Punycode & IDN Converter
Convert internationalized domain names to Punycode (xn--) and back, label by label, right in your browser. The domains you paste stay on your device.
The Punycode / IDN Converter runs entirely in your browser. The domains and URLs you type or paste are converted on your device with a built-in RFC 3492 implementation and are never uploaded to ArrayKit.
Open the URL Encoder / Decoder
About Punycode Converter
The Punycode / IDN Converter turns internationalized domain names into the ASCII form browsers and DNS actually use — and back again. Type a Unicode host such as münchen.de, 例え.テスト, or an emoji domain and it encodes each label with RFC 3492 Punycode, prefixing only the labels that need it with xn--. Switch direction to paste an xn-- domain and read the human-friendly Unicode it stands for. It works label by label, so subdomains, an ASCII TLD, ports, and paths pass straight through untouched. This is handy for spotting homograph phishing, registering an IDN, debugging TLS certificates or email hosts, and checking where a punycoded link really points. Every conversion runs on your device — the domains you paste are never uploaded.
Features
- Two-way conversion: Unicode → ASCII (xn--) and ASCII → Unicode
- Encodes a full domain label by label, adding xn-- only where it is needed
- Passes subdomains, ports, paths, and query strings through untouched
- Hand-rolled RFC 3492 Punycode that matches DNS and browser output exactly
- Supports every script and astral emoji domains via full code-point handling
- Reveals homograph and look-alike domains hidden behind an xn-- prefix
- Clear error when an xn-- label is malformed or truncated
- Runs entirely in your browser — pasted domains never leave your device
How to use the Punycode Converter
- Keep 'Unicode → ASCII' selected to encode an internationalized domain
- Type or paste a domain such as münchen.de or 例え.テスト
- Copy the ASCII xn-- domain from the output pane
- Switch to 'ASCII → Unicode' and paste an xn-- domain to read it back
Example
Input
münchen.de
Output
xn--mnchen-3ya.de
Only the non-ASCII 'münchen' label becomes xn--mnchen-3ya; the .de TLD is left alone.
Common errors & troubleshooting
- The whole domain got an xn-- prefix, including the .com. — Each label is encoded on its own. Pure-ASCII labels like com or www are left unchanged, so only labels with non-ASCII characters gain an xn-- prefix.
- Decoding an xn-- domain shows 'invalid digit' or a similar error. — The Punycode payload after xn-- is malformed or truncated. Paste the complete label exactly as it appears; xn-- labels use only letters a–z and digits 0–9.
- Two domains look identical on screen but resolve differently. — That is a homograph attack — Latin and Cyrillic letters can look the same. Convert both to ASCII to compare their real xn-- forms and tell them apart.
- A port or path seems to have vanished after converting. — Only the host is transformed.

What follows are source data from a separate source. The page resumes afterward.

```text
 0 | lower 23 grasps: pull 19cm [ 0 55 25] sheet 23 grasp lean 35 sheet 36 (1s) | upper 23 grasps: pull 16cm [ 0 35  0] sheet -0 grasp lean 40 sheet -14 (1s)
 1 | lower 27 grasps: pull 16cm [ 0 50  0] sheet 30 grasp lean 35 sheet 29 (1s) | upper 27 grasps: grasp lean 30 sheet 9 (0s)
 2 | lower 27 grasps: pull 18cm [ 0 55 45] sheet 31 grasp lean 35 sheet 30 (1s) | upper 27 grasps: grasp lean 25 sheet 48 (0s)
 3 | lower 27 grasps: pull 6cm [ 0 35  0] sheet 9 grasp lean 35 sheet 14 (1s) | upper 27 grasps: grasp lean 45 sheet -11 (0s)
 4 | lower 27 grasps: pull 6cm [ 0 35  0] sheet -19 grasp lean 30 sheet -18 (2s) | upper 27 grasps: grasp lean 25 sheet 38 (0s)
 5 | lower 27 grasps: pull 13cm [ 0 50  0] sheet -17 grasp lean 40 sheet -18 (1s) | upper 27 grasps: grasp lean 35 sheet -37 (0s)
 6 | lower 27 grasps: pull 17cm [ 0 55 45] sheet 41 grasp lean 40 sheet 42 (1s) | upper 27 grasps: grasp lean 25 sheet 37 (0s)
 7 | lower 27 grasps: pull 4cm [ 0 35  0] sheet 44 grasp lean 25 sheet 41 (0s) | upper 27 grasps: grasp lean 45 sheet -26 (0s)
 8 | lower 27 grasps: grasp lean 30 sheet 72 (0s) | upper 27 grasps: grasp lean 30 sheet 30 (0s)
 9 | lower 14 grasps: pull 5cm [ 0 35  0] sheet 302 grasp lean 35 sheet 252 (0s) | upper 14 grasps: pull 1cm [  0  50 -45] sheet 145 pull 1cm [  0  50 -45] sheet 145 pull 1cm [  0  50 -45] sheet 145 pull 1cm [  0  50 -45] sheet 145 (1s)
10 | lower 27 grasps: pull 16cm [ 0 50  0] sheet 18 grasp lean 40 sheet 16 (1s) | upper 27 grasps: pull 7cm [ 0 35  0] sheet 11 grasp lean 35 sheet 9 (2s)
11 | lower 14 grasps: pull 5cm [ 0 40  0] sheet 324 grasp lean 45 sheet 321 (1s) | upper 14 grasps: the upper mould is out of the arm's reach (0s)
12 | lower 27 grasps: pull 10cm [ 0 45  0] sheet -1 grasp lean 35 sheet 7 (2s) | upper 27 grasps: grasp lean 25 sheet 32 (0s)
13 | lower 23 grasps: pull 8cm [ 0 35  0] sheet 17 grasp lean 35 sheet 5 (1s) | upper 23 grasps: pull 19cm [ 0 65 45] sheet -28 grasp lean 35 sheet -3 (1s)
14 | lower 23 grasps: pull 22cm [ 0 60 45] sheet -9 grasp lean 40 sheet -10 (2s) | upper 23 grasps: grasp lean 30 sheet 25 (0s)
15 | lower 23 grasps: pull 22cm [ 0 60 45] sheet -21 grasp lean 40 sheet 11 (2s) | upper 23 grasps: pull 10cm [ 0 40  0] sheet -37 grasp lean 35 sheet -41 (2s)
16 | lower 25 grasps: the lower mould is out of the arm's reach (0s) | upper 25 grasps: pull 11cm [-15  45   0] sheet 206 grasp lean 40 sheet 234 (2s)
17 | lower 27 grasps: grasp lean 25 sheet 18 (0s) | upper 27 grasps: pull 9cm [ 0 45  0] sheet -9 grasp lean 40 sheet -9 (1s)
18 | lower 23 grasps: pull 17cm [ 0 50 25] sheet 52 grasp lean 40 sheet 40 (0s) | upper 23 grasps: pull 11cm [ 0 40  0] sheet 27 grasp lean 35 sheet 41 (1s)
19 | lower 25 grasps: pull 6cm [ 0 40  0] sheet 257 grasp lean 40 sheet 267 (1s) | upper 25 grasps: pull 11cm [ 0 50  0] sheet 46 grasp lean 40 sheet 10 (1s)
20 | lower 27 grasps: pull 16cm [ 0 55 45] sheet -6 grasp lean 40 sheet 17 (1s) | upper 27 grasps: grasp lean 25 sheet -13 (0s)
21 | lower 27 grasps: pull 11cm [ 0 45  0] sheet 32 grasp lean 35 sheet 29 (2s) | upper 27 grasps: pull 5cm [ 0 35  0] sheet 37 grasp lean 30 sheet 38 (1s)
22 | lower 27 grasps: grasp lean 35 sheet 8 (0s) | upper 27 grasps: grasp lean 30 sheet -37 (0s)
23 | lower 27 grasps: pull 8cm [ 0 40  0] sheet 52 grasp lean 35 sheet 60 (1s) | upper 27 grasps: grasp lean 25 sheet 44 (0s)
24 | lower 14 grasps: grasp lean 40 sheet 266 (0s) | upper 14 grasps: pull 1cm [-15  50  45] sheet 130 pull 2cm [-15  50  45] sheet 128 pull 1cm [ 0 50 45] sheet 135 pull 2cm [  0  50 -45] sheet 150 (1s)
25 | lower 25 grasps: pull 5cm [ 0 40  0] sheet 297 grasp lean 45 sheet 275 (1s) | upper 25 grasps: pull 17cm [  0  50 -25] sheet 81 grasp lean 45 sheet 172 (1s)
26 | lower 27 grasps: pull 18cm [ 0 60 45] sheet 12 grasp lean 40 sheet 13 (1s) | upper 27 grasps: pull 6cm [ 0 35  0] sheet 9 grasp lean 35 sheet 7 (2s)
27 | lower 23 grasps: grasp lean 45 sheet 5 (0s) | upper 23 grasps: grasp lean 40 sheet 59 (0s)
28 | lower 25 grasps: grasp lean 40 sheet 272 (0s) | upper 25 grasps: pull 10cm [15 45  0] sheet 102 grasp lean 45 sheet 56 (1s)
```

Include the full string (host:port/path) and the port, path, and query are passed through unchanged.
Frequently asked questions
- What is Punycode and why do domains use it?
- Punycode (RFC 3492) represents Unicode domain labels using only the ASCII letters, digits, and hyphen that DNS allows. Internationalized labels are encoded and prefixed with xn--, so münchen.de travels over the network as xn--mnchen-3ya.de.
- What does the xn-- prefix on a domain mean?
- xn-- is the IDNA 'ACE' (ASCII-Compatible Encoding) prefix. It marks a label whose remaining characters are a Punycode-encoded Unicode string, telling browsers and resolvers to decode it back to the original letters for display.
- Why is only part of my domain converted to xn--?
- Conversion happens label by label. A label made only of ASCII characters, like www or com, already fits DNS and is left as-is; only labels containing non-ASCII characters are Punycode-encoded and prefixed with xn--.
- Can this help me spot homograph phishing domains?
- Yes. Look-alike letters from different scripts can make a fake domain appear genuine. Encoding it to ASCII exposes the distinct xn-- form, so аpple.com written with a Cyrillic 'а' no longer looks like apple.com.
- Does the converter lowercase my domain or apply IDNA nameprep?
- No. It performs pure Punycode transcoding and preserves your labels exactly, so encoding and then decoding returns the original text. It does not apply IDNA case-folding, normalization, or validation.
- Does it handle emoji domains and URLs with a port or path?
- Yes. Emoji and other astral characters encode correctly — 💩.la becomes xn--ls8h.la — and any scheme, port, path, or query in a full URL is passed through while only the host labels are converted.